The most unambiguous behaviour is achieved when
\code{.fun} returns a data frame - in that case pieces
will be combined with \code{\link{rbind.fill}}. If
\code{.fun} returns an atomic vector of fixed length, it
will be \code{rbind}ed together and converted to a data
frame. Any other values will result in an error.
}
\keyword{manip}
\value{a data frame}
\references{Hadley Wickham (2011). The Split-Apply-Combine Strategy for
Data Analysis.
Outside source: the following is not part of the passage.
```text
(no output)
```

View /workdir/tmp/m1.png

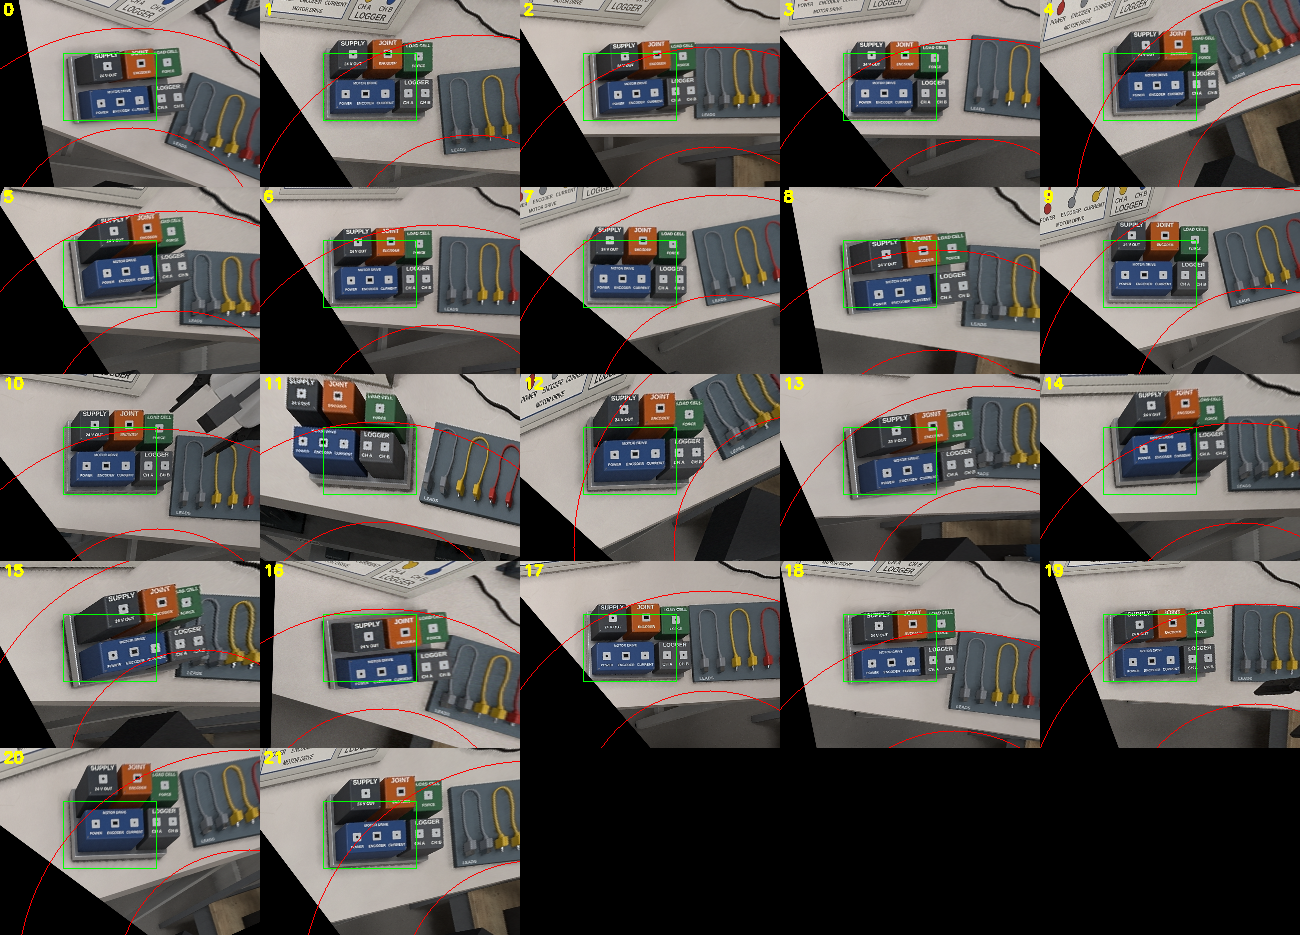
Journal of Statistical Software, 40(1), 1-29.
\url{http://www.jstatsoft.org/v40/i01/}.}
\arguments{
\item{.data}{data frame to be processed}
\item{.variables}{variables to split data frame by, as quoted variables, a formula or character vector}
\item{.fun}{function to apply to each piece}
\item{.drop}{should combinations of variables that do not appear in the
data be preserved (FALSE) or dropped (TRUE, default)}
\item{...}{other arguments passed on to \code{.fun}}
\item{.progress}{name of the progress bar to use, see \code{\link{create_progress_bar}}}
\item{.parallel}{if \code{TRUE}, apply function in parallel, using parallel
backend provided by foreach}
}
\examples{ddply(baseball, .(year), "nrow")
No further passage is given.